Sure, I would love to have more clients (well, a couple more. I’ve actually been pretty busy lately). But the reality is, I can’t train everyone and some people have some sort of roadblock that prevents them from working with me.

They live too far. The work too far. They hate my 80’s rock music obsession. They don’t like my hair.

Fair enough. But more people in shape means better things for all of us. And while I can’t have an infinite list of clients, I want people to live healthy and mobile lives. I’m flattered that some consider me for their source of all things fitness related, so I thought it would be cool to share some of the concepts I’ve found works with my clients.

Now here’s my disclaimer: if you remember your high school statistics class, there’s this thing called the bell shaped curve. This means that most people – about 70% – will respond to this stuff….assuming you do it correctly. But there’s outliers. Not everyone responds perfectly to these concepts, and part of my duties as a trainer is to figure out each client’s unique response to training. Since you’re not my client – and you get to miss out on all my classic rock- your job will be to fine tune things for you own needs.

Oh, and here’s my second disclaimer. I tend to read a lot of peer reviewed research. It’s how I rock my Saturday nights.

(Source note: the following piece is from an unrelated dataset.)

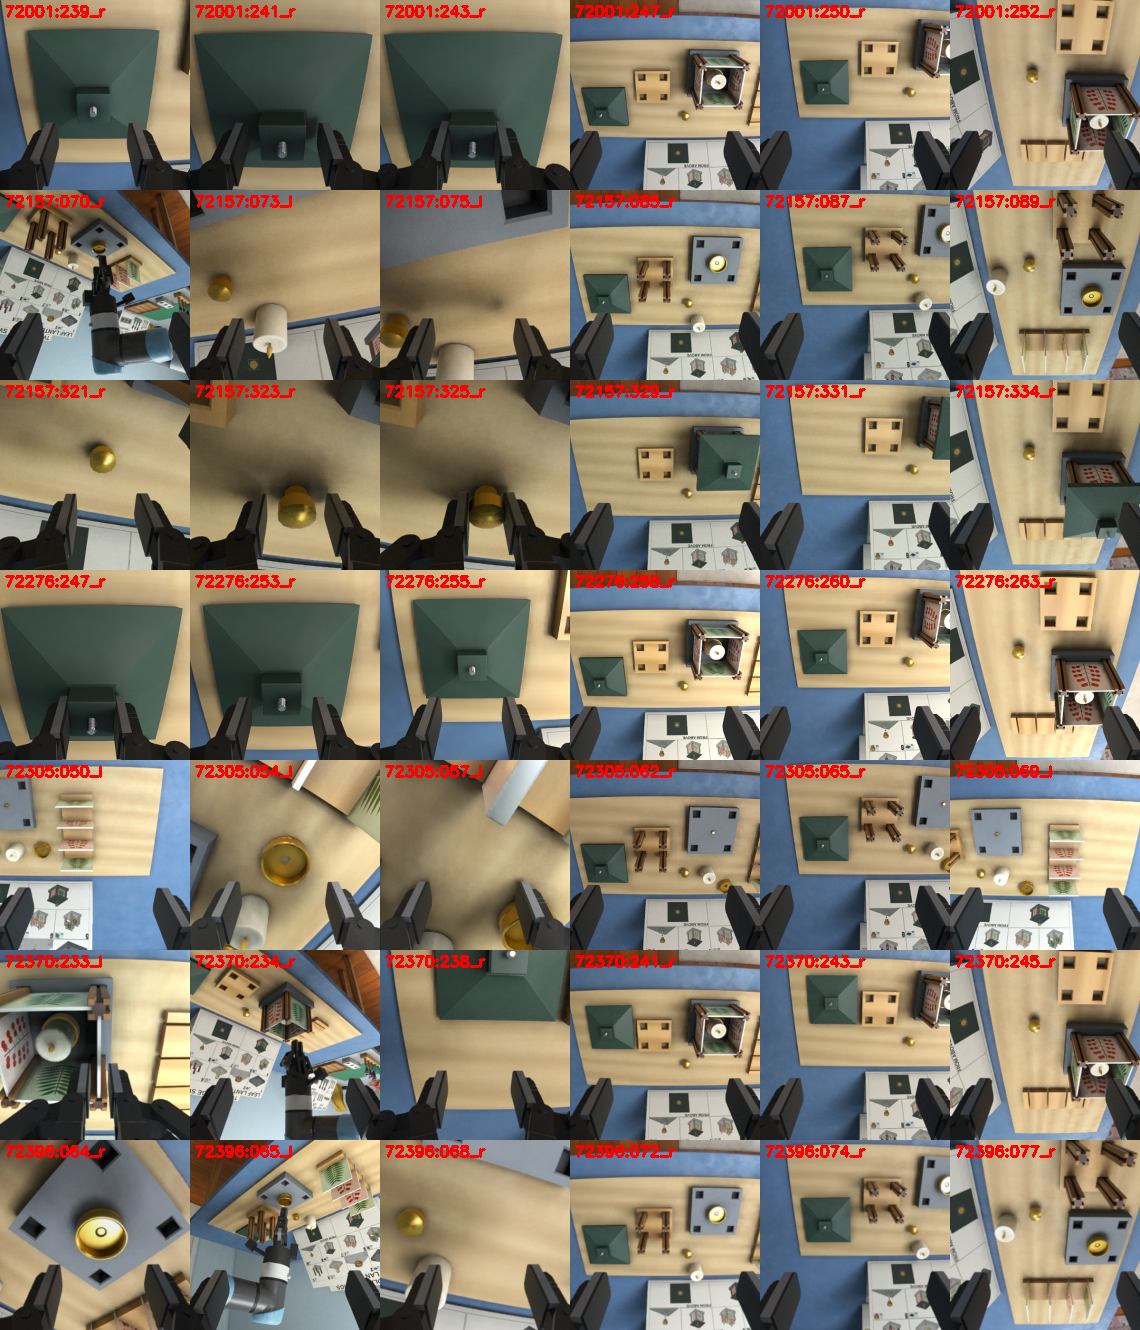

But this is training, and it’s rare to find long term strength and conditioning studies done that feature drop sets, sprints, and sled pushes. Most volunteers for studies don’t enjoy torturing themselves like that. So this stuff is considered anecdotal, as is most of the info in strength and conditioning. Just because you can’t read a study about it doesn’t mean it won’t work.

Okay. Rant over. Let’s talk training.

  1. 4 hours a week. The clients that have the most success train at 4 hours a week. Sure, sometimes more works. And sometimes less does the trick. But a good rule of thumb is four good, hard workouts a week. Some people think “is that really enough?” but keep in mind that consistency is key. So it’s four hours each and every week. Being consistent will work far better than any 30 day extreme boot camp. Plus, you need time to recover, which is an often overlooked element in training.
  2. Total Volume. To start, you’re going to want around 125 total reps per session. Less than that doesn’t seem to cause much of a metabolic disturbance, but keep in mind that clients are training about 3 body parts per workout. So a workout could look like this:

A1. V Bar Dip – 3 x 15, rest 60 sec

A2. Wide Grip Pull Up – 3 x 15, rest 60 sec

B1. Flat DB Fly – 2 x 20, rest 60 sec

B2. Low Row with Rope to Neck- 2 x 20, rest 60 sec

Again, that’s per workout. Not per muscle group.

 

  1. Less Than 8 reps isn’t needed. Unless you’re some sort of extended set method, less than 8 reps isn’t needed. People with superior genetics do better with less reps. These lucky folks hit the genetic lottery and usual don’t need a trainer. So think 8,10,12 and even 15 reps per set. Some of these cool muscle building techniques will work. Keep in mind we’re talking body composition here, not strength.
  2. Energy system work should last more than 10 minutes. I use to try shorter periods of conditioning in hopes that less time spent with the heart rate elevated meant clients would train harder. You know, kind of short and to the point. But that didn’t work. If you plan on rowing, doing intervals, jump rope, etc, start at 10 minutes and build from there.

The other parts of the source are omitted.